And that’s what they feed off of, almost like an actual sustenance, which is a decent one for one correlation here, because in the Monsters Inc. World, our scream energy, which is later laughter. But let’s just keep calling it scream because that’s what they call it for like 99% of the movie. So they use scream energy to literally power their lights and their phones and like their entire society. And if they don’t generate enough scream, then they don’t get to use any of their technology. And they’re kind of stuck in a little bit of the dark ages.
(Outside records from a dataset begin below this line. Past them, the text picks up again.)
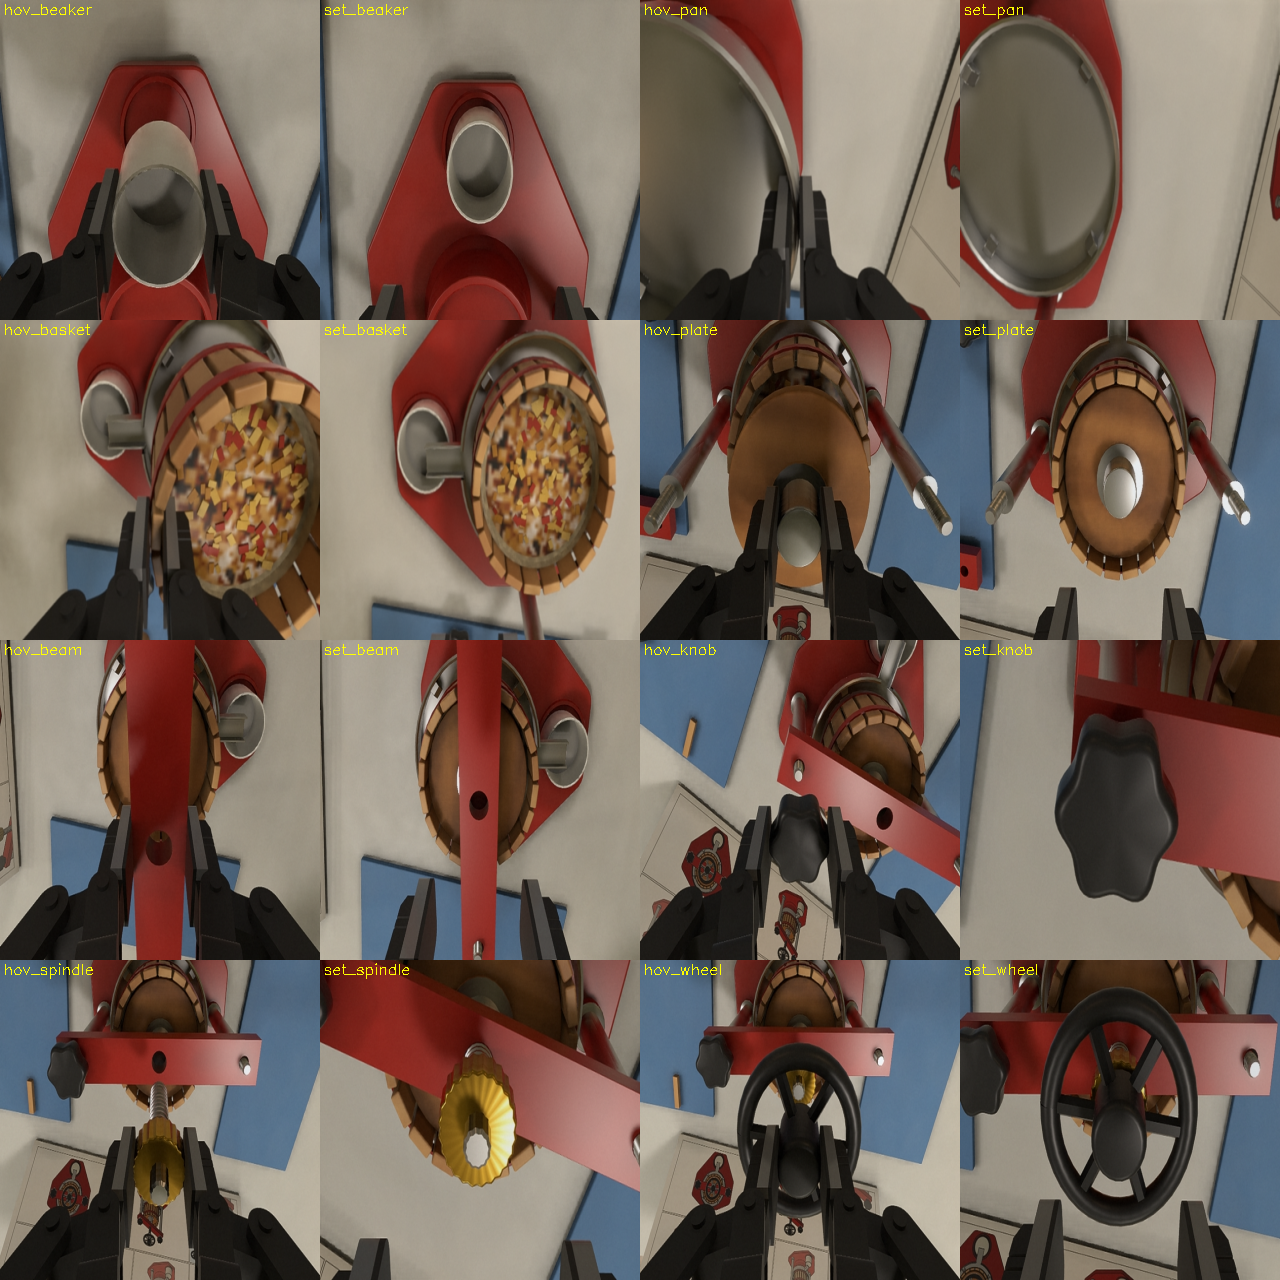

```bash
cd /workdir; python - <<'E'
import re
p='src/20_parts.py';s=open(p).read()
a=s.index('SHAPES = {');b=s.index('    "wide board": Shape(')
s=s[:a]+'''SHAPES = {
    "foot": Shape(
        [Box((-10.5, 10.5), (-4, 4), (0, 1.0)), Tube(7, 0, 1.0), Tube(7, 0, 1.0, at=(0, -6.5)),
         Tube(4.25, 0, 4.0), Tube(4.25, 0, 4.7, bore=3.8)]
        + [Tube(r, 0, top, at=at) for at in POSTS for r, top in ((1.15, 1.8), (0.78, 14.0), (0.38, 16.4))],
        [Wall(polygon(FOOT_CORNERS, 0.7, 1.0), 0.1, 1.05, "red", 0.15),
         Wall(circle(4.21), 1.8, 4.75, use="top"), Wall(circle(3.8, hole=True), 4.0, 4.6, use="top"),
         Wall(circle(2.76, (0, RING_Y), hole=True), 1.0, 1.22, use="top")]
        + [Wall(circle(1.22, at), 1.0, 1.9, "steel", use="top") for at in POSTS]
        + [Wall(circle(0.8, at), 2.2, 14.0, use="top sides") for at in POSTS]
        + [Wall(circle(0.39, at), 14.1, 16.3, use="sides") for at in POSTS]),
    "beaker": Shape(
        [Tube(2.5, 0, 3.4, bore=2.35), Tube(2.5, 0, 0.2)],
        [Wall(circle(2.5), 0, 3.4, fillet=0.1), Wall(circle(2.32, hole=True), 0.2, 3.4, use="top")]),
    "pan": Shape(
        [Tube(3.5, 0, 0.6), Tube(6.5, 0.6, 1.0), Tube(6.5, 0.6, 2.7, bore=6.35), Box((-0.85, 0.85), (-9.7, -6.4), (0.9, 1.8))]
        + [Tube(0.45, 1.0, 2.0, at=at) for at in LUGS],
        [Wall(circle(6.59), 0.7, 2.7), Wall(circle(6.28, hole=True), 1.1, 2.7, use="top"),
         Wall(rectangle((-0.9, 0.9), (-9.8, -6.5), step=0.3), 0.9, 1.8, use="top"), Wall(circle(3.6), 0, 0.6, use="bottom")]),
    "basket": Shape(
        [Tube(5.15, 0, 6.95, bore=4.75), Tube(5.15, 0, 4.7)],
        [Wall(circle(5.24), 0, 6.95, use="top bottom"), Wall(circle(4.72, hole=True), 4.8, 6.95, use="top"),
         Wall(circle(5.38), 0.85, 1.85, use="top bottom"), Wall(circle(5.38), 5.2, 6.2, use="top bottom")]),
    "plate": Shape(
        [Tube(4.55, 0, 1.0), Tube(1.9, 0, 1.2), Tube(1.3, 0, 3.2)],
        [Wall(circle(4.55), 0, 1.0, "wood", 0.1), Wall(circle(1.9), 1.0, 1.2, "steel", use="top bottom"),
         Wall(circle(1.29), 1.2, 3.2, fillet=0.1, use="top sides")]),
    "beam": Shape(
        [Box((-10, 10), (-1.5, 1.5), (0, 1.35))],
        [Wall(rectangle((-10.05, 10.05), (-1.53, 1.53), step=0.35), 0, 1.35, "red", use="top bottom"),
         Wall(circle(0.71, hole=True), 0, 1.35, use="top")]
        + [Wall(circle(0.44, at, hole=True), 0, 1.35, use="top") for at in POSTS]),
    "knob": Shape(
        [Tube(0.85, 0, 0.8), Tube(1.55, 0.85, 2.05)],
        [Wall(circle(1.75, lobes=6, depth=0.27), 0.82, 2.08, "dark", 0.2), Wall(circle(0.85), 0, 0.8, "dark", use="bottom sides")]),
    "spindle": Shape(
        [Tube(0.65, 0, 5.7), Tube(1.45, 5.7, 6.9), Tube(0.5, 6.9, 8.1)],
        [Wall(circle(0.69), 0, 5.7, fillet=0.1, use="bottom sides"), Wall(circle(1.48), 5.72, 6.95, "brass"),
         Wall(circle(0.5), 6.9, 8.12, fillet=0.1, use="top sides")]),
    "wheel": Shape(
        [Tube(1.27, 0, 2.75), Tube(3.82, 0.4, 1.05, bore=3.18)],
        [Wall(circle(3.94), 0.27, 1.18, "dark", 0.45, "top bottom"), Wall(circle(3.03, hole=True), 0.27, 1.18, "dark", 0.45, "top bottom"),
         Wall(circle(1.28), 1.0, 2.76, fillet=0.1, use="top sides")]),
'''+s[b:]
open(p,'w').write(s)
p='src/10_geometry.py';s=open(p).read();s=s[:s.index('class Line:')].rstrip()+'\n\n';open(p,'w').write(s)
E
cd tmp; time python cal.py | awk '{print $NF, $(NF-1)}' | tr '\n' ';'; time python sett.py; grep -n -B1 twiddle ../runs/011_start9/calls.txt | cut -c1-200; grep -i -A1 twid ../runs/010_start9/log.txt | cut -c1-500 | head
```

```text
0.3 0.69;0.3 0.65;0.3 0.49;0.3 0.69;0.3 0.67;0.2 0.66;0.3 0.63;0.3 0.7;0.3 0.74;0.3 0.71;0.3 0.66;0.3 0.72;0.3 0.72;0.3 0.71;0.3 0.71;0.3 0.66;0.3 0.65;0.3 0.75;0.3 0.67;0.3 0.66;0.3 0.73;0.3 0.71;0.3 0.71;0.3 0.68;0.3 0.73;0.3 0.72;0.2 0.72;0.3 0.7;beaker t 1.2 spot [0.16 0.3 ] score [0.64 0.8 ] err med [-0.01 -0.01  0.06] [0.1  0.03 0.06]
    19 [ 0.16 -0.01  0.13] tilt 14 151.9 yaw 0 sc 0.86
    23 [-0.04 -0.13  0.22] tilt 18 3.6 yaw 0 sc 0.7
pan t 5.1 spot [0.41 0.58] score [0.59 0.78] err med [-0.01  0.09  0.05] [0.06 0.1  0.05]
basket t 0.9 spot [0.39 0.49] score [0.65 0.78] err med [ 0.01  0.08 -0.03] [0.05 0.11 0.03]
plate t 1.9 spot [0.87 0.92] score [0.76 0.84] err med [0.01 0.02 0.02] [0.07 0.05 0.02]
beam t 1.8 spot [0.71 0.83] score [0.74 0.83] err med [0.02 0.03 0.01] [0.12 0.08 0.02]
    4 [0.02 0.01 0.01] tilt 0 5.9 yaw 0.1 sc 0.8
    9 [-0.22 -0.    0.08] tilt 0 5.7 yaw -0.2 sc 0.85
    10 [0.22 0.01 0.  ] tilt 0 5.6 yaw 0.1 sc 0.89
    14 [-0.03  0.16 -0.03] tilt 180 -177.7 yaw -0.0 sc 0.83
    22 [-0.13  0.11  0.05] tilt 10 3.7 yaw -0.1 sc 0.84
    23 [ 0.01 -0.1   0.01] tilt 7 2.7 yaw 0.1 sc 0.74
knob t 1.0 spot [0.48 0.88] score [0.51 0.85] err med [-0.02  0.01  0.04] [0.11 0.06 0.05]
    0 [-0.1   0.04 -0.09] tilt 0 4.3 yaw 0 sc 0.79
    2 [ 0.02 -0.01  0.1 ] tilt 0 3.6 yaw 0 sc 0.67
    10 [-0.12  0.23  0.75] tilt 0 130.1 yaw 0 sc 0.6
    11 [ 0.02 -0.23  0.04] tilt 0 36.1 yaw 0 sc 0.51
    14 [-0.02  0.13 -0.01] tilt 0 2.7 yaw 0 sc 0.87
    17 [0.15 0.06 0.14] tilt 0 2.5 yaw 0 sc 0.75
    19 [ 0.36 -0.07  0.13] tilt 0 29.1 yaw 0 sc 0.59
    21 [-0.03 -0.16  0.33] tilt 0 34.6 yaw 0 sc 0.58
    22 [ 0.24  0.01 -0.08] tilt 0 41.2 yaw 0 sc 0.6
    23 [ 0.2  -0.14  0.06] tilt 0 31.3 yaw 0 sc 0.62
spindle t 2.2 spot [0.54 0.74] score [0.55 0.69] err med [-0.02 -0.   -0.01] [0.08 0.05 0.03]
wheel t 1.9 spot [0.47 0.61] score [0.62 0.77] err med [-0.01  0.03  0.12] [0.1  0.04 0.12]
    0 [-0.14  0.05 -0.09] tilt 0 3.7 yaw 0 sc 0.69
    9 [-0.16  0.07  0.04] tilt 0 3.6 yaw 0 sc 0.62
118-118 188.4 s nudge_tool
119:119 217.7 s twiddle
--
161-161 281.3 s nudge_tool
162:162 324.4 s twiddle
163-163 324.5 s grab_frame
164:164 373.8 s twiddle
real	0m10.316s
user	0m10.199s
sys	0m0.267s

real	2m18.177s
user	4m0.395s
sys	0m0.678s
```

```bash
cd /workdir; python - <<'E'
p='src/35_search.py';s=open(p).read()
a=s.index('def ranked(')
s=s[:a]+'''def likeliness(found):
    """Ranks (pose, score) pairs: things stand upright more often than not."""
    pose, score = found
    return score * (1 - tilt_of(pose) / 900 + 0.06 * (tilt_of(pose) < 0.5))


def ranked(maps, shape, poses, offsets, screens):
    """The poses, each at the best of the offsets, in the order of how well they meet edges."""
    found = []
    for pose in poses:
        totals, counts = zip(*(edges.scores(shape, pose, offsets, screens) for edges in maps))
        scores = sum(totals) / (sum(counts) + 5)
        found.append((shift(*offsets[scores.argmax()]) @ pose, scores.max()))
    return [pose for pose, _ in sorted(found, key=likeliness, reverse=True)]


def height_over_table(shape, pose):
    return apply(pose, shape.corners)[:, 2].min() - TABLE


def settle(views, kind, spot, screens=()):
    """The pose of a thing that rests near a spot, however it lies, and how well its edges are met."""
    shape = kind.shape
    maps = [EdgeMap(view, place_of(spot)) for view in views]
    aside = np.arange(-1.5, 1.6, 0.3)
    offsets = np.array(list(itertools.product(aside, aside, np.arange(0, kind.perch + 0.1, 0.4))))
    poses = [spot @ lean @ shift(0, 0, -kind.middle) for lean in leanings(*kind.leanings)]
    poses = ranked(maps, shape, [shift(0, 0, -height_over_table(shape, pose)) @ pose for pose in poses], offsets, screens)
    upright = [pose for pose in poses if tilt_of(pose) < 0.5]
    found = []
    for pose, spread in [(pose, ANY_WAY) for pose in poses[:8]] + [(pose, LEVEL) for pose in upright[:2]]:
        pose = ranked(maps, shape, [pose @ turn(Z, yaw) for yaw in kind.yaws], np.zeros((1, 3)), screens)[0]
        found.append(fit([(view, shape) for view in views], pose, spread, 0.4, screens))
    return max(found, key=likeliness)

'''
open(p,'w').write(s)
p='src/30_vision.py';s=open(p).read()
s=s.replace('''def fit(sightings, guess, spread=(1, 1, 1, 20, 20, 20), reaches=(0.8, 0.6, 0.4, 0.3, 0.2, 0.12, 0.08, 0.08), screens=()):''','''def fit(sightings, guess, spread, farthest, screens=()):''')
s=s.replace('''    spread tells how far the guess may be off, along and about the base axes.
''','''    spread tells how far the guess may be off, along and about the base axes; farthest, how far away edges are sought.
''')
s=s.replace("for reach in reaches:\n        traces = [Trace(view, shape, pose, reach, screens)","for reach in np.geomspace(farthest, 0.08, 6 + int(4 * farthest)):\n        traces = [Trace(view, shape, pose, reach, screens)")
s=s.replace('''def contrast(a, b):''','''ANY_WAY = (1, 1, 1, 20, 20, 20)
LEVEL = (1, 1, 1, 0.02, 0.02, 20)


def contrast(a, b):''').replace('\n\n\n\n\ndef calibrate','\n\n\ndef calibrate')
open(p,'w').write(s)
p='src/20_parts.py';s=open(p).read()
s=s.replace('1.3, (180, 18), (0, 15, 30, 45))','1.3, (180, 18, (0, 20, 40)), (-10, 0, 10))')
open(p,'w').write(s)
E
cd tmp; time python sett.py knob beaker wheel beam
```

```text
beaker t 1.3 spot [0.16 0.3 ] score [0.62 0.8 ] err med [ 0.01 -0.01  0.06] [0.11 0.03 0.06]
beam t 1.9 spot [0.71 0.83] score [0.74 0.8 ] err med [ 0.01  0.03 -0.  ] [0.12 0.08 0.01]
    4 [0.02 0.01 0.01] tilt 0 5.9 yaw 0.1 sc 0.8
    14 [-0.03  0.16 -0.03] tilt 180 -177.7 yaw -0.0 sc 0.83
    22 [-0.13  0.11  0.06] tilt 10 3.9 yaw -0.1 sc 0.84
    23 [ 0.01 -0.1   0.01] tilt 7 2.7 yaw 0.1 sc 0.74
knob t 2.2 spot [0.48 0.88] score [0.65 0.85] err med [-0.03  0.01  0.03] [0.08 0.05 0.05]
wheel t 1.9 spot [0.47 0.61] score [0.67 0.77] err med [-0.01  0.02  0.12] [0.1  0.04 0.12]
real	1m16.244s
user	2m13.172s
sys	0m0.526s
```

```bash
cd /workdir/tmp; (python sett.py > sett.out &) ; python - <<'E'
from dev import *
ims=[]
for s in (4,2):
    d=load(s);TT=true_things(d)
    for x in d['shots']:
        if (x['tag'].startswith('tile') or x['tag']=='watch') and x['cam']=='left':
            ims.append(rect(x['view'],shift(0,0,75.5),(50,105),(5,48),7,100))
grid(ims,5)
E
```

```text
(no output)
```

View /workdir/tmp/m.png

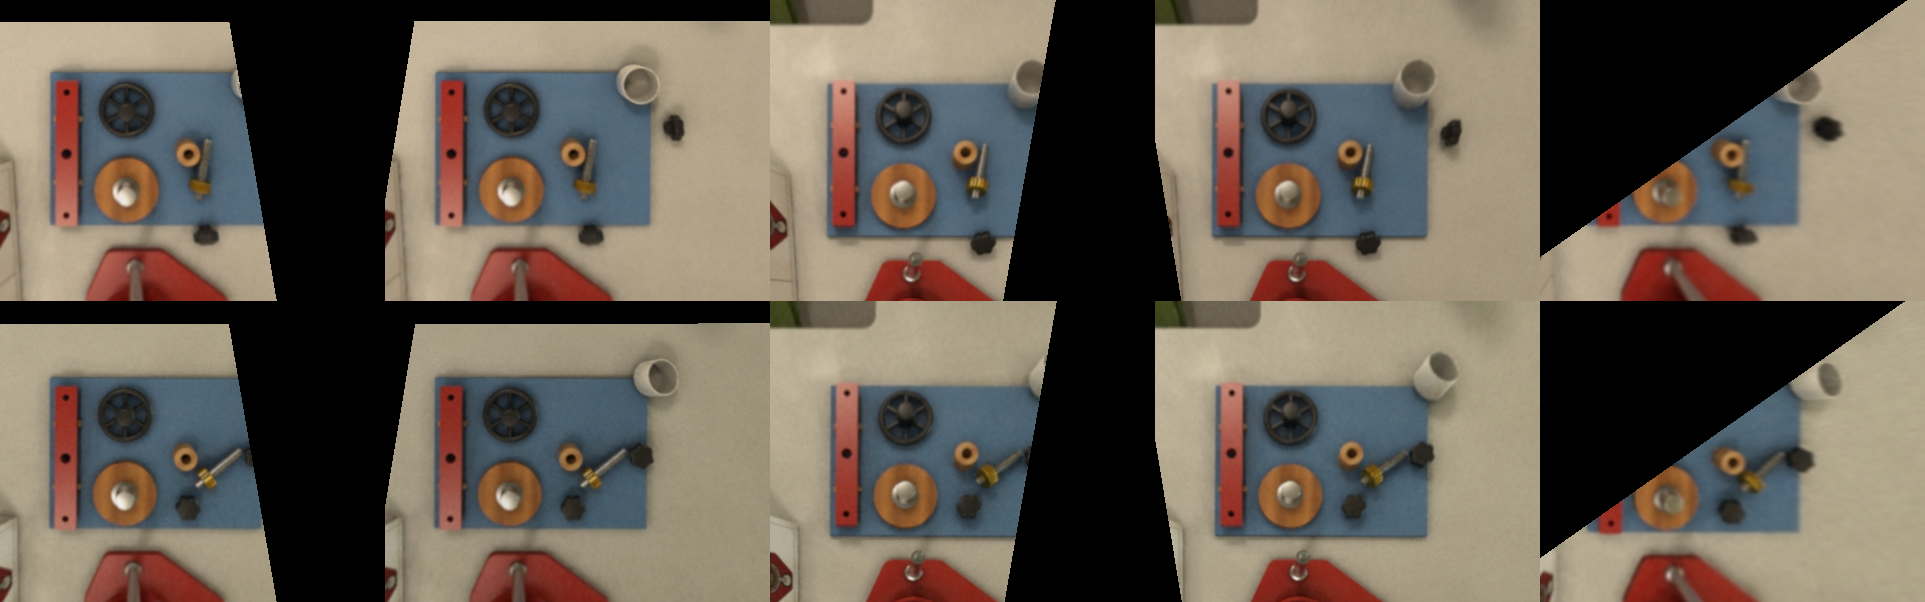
And this is even in the case that when they bring boo, which is a little human girl, into the monster realm, her getting scared or laughing, almost like a wireless Tesla energy effect, like it’ll just turn lights on around her. So it’s almost like they’ve got this weird tech that doesn’t work exactly the same as it does in the human world. I know we’re talking about a movie here, an animated movie, so they don’t have to make it all work and these factors. But it would just be interesting that if I had an energy source, they could just turn things on around me if I had it here.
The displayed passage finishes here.